Would you let a friend open a fake Starbucks?

July 5th, 2008

I get you to lunch and pitch you with my next big idea.

“Dude,” I say, “I’ve got this great idea for a cafe. It’ll be just like a Starbucks. We’ll serve all the same drinks. Lots of milk and sugar bombs, high caff. Skimp a little on the coffee, cause who cares, right? Well-lit. Jazz on in the background. Cute little tables and couches. Modern look. And I’m going to open right next to a Starbucks, too! Only it won’t be Starbucks, it’ll be Jonbucks. I even drew my own green mermaid. Only it looks more like a manatee. What do you think?”

You’re a friend of mine. What are you going to tell me? Good luck? Or are you going to try to talk me out of it? I mean, it sounds pretty preposterous, right? A fake Starbucks, right next to the real thing? Who’s going to go there?

If you were a good friend you’d slap me silly and tell me not to quit my day job.

What I want to know is this : Why aren’t we good friends to our fellow writers?

Why do we encourage our friends to write the next Great American Memoir? Why don’t we tell them to write it to a focused audience? Why do we tell them, hey, finish it, print out a dozen copies and send it to all the big houses? Because you never know! Maybe your Starbucks will be even more Starbucksy than the real Starbucks!

Yeah right.

I’m writing this from Caffe Calabria. There’s a Bucks just down Uni and another just up 30th.
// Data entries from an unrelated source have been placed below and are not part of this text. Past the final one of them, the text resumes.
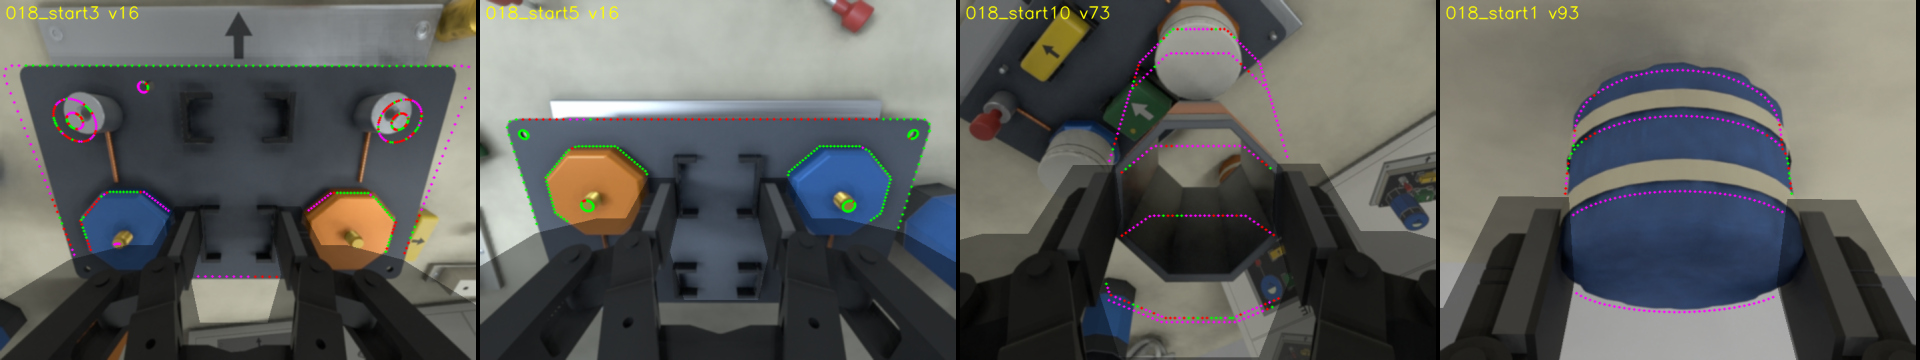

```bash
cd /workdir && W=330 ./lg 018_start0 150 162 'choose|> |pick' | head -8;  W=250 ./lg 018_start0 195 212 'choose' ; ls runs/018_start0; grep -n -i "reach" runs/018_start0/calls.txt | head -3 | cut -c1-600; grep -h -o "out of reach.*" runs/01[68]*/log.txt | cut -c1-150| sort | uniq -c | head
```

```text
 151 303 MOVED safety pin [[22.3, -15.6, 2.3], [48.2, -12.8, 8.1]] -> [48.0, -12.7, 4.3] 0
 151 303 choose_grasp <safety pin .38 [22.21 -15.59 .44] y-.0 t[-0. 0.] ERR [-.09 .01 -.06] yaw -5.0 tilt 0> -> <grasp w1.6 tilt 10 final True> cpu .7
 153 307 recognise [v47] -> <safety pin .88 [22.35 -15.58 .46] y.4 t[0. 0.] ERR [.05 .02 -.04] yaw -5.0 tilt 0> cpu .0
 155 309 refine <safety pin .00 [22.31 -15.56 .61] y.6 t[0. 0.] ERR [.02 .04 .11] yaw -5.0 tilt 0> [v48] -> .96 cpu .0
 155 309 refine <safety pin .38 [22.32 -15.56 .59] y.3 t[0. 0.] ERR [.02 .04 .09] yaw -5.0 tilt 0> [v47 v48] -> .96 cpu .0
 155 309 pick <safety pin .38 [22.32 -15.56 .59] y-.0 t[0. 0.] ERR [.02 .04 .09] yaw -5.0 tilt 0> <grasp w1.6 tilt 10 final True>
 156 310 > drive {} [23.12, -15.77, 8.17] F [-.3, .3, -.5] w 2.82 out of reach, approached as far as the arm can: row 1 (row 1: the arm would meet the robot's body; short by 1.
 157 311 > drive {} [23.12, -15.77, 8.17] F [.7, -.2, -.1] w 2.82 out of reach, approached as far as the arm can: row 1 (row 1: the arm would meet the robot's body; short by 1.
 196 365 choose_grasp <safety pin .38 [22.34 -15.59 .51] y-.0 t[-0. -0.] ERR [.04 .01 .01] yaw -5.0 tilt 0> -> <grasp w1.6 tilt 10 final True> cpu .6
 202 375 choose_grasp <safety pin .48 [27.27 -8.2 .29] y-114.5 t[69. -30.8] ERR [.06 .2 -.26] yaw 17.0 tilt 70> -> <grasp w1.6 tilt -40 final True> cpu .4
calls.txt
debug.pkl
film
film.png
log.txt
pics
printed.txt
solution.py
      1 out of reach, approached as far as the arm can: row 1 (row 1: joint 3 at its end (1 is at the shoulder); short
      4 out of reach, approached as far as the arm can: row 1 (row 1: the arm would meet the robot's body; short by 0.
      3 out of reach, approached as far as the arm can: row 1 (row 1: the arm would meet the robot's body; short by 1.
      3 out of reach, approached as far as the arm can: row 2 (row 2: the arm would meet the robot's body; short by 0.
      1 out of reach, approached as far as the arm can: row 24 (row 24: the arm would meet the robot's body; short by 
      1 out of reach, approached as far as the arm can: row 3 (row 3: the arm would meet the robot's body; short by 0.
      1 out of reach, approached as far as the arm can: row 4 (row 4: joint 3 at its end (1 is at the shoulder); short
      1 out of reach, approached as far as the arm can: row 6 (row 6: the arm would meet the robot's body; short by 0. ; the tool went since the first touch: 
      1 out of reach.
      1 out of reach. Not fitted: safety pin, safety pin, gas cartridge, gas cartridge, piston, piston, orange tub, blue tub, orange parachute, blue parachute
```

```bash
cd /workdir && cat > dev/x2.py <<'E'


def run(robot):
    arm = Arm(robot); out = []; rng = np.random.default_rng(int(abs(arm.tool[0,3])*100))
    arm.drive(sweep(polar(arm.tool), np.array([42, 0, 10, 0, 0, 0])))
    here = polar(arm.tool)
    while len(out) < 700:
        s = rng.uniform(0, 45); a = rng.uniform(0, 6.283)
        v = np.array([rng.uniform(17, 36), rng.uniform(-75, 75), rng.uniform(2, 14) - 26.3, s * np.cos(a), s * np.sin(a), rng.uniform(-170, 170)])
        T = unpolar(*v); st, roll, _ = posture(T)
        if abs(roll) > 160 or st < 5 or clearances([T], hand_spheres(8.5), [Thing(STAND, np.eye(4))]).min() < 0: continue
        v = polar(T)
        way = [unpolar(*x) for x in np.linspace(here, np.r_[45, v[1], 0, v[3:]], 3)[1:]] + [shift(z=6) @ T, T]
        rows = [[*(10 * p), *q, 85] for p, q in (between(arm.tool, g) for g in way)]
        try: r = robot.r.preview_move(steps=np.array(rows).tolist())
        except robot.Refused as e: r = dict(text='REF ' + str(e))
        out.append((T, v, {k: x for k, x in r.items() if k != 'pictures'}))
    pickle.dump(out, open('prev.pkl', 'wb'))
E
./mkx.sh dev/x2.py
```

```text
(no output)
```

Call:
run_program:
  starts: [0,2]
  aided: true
And yet Calabria is packed. Could it be because Calabria, instead of trying to be Starbucks, has made a hard choice on who its target audience is? And, having defined who it wants and needs to be, it’s able to focus on being the best possible coffee house for that audience?

It’s an idea…

- Jon O

Jon Oropeza is a local writer, an enthusiast of San Diego fiction and a contributor to the Creative Cusp project.